Monday, February 4th, 2019

ADB signs US$50m loan deal on microenterprise dev tomorrow

Published 5:51 pm | February 04, 2019

The Asian Development Bank (ADB) will provide US$50 million loan to promote microenterprise development in Bangladesh through a credit line to Palli Karma Sahayak Foundation (PKSF) and its partner microfinance institutions.

“In this regard, the loan agreement between the government and the Asian
Development Bank (ADB) will be signed on Wednesday at 10am at the NEC-2
Conference Room in the city’s Sher-e-Bangla Nagar area,” said an Economic
Relations Division (ERD) official.

The official told BSS that ERD Secretary Monowar Ahmed and ADB Country
Director Manmohan Parkash will sign the agreement on behalf of their
respective sides. Besides, another project agreement will also be signed by
the ADB and PKSF, a development finance organisation.

According to the ERD and the ADB, the project will help PKSF to develop a
financing strategy and carry out institutional strengthening. For the longer
term, the project will develop microenterprise finance operational guidelines
for microfinance institutions, including piloting for some partner
organisations, through a mobile-based financing application.

It will also assist in clustering microenterprises for business expansion
and up-scaling with quality control, branding, packaging and marketing.

Out of the total project cost of US$62.5 million, which is due for
completion at the end of 2020, the microenterprises will contribute US$12.5

The project is accompanied by an ADB technical assistance grant of
US$500,000 to enhance the capacity of PKSF and its partner organisations in
microenterprise lending and promoting sustainable operations.

The grant is from ADB’s Financial Sector Development Partnership Special
Fund, financed in partnership with the Government of Luxembourg.

ADB Senior Portfolio Management Specialist Mayumi Ozaki, during approval
of the ADB fund, earlier had said that boosting financing through
microfinance institutions to microenterprises will promote rural growth and
income and job opportunities.

At present, Bangladesh’s microfinance industry comprises 758 microfinance
institutions servicing 30 million clients.
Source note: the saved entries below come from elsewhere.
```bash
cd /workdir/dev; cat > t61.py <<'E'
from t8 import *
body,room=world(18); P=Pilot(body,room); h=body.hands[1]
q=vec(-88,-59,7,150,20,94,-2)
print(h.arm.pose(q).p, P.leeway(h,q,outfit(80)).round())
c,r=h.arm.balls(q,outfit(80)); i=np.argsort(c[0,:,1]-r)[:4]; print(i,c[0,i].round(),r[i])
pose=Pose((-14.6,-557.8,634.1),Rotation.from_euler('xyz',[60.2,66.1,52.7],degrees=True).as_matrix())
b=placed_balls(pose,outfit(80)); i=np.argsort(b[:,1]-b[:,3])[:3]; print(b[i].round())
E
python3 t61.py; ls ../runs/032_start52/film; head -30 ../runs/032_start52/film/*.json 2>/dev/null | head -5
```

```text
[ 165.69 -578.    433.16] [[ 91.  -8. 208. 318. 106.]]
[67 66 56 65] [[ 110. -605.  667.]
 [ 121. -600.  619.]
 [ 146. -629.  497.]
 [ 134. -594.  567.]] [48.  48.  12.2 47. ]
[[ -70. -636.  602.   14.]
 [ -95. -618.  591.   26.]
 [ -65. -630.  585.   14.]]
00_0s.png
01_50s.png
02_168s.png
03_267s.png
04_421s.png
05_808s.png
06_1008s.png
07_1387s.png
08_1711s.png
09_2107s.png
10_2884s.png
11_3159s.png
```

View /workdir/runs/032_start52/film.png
Microfinance traditionally
provides savings and credit to finance cottage-size enterprises in rural
areas run by poor or low-income people who have no access to formal financial

The government set up PKSF in 1990 as an apex development finance and
capacity building organisation that provides loans to partner organisations.
It has become an important funding source for small and medium-sized
microfinance institutions. But, at current funding levels, PKSF and its
partner organisations can meet only part of their existing members’ demand.

The ADB project will help fill the funding gap in the short term. The loan will be provided to PKSF to on-lend to partner organisations to sub-lend to about 40,000 microenterprises, of whom 70 percent are female.